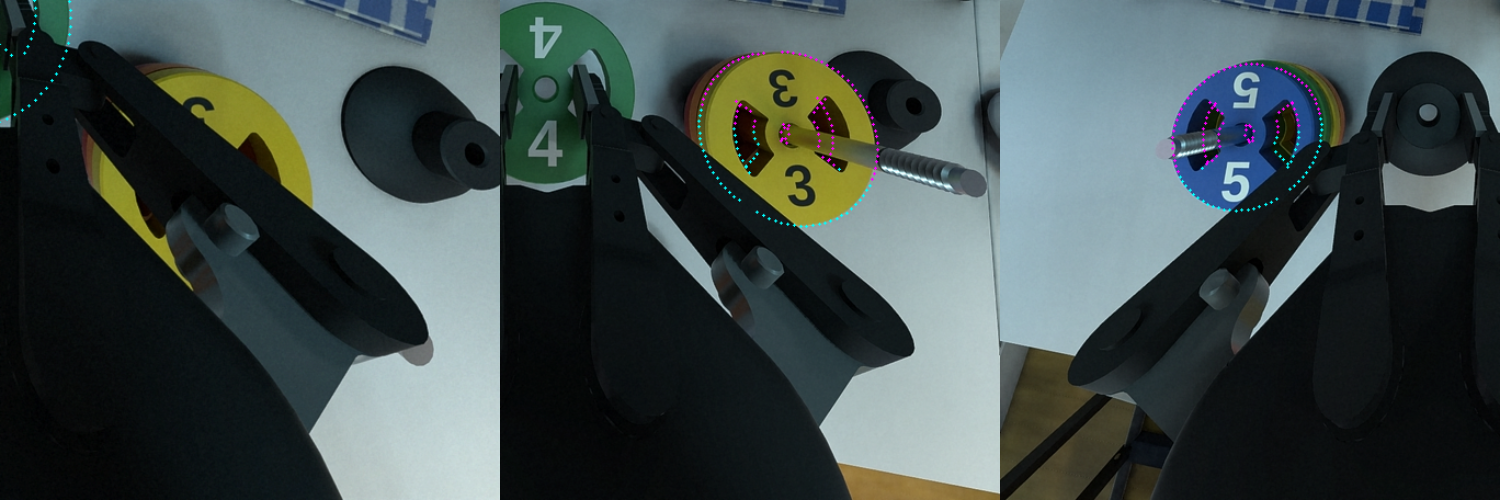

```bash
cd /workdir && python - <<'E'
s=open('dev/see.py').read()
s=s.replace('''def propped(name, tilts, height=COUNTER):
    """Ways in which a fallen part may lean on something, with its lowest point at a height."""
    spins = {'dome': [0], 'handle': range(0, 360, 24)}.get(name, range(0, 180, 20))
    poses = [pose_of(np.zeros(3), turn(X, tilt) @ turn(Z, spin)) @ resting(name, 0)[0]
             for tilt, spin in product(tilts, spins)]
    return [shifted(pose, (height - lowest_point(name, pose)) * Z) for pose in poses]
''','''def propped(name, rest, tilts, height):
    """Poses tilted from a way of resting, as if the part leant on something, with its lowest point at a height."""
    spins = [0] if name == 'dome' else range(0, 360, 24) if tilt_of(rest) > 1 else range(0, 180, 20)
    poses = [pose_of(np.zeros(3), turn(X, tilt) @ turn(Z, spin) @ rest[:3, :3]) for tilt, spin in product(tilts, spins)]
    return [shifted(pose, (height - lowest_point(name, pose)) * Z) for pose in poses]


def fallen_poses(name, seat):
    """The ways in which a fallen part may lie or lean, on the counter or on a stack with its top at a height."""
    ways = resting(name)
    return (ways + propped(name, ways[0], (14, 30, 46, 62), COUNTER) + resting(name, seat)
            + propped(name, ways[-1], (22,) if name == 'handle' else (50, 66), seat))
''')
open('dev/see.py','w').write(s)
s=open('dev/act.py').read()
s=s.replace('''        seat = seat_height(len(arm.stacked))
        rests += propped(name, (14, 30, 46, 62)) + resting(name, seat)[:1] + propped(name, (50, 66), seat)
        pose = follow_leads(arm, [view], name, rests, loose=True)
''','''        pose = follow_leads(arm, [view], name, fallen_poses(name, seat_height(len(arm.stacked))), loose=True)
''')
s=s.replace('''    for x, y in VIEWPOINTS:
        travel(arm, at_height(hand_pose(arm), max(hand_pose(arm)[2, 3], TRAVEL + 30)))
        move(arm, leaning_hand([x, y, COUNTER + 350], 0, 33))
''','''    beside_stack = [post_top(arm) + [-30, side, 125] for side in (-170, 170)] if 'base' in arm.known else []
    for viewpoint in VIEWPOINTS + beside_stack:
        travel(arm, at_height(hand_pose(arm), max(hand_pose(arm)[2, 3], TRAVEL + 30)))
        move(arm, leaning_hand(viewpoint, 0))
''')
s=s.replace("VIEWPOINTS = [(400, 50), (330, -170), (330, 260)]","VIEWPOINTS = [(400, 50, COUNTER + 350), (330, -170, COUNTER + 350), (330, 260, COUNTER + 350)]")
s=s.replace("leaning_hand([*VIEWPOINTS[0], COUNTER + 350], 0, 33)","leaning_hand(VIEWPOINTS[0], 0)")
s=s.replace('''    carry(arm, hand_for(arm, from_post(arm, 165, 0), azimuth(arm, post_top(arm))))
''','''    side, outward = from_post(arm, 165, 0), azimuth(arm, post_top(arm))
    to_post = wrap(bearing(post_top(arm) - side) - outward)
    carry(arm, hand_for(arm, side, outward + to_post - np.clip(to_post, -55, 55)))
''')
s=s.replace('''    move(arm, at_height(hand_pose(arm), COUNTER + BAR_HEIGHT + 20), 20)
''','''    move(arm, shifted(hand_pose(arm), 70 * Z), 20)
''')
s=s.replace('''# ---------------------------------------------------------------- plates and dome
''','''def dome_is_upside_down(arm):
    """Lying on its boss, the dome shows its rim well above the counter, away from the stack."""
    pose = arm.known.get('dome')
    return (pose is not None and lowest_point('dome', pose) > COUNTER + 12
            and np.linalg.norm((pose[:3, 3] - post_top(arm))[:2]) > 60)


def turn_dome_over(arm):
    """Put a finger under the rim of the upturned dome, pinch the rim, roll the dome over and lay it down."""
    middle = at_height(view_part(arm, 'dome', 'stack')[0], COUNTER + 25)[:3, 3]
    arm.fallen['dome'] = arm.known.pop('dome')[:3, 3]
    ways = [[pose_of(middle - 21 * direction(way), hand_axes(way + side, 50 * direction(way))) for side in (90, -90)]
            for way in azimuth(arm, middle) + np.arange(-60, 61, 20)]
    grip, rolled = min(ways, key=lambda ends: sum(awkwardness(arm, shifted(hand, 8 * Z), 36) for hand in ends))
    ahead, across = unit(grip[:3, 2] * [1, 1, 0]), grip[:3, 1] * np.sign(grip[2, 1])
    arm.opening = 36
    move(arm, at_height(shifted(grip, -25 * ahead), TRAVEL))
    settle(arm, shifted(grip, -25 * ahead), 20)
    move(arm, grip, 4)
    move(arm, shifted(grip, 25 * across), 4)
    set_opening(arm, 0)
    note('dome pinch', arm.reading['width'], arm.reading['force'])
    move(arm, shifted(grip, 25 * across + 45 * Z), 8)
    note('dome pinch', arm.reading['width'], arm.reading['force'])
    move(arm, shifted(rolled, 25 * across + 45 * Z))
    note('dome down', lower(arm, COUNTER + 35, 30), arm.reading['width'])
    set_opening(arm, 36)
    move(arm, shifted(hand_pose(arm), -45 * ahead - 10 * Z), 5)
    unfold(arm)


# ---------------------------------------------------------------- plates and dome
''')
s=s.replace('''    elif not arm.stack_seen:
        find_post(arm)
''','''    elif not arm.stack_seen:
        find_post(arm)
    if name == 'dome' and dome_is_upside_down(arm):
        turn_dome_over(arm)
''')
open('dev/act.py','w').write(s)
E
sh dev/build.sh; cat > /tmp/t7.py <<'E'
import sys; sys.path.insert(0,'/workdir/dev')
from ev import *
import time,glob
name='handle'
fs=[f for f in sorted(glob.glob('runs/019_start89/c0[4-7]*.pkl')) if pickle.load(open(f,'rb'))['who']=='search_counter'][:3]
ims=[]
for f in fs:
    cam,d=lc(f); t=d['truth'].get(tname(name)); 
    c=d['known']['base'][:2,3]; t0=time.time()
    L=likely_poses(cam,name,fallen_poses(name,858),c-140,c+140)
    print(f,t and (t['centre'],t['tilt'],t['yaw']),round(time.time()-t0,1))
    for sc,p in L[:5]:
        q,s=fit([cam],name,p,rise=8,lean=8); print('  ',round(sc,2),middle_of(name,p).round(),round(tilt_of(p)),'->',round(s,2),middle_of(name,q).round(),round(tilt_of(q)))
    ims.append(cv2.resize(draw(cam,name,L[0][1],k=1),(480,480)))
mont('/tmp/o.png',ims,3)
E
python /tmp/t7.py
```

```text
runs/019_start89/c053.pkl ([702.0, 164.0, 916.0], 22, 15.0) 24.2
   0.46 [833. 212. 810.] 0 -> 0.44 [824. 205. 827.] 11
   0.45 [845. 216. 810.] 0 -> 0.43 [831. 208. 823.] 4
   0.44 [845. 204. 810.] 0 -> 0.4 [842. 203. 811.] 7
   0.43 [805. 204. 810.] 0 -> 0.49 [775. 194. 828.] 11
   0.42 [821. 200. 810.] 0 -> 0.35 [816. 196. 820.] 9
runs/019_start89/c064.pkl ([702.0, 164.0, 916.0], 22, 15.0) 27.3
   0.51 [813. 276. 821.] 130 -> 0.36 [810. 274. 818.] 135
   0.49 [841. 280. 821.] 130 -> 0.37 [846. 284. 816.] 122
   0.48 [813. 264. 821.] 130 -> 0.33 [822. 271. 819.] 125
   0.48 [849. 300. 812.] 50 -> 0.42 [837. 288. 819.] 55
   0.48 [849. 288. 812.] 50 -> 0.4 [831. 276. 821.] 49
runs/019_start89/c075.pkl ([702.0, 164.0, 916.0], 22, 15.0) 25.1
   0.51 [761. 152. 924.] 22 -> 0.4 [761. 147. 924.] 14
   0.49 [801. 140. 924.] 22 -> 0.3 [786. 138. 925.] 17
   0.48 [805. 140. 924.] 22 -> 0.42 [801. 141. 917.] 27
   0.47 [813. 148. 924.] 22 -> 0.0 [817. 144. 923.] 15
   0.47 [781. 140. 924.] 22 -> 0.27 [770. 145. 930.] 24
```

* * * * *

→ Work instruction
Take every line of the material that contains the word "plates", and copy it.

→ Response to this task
s=s.replace('''# ---------------------------------------------------------------- plates and dome
# ---------------------------------------------------------------- plates and dome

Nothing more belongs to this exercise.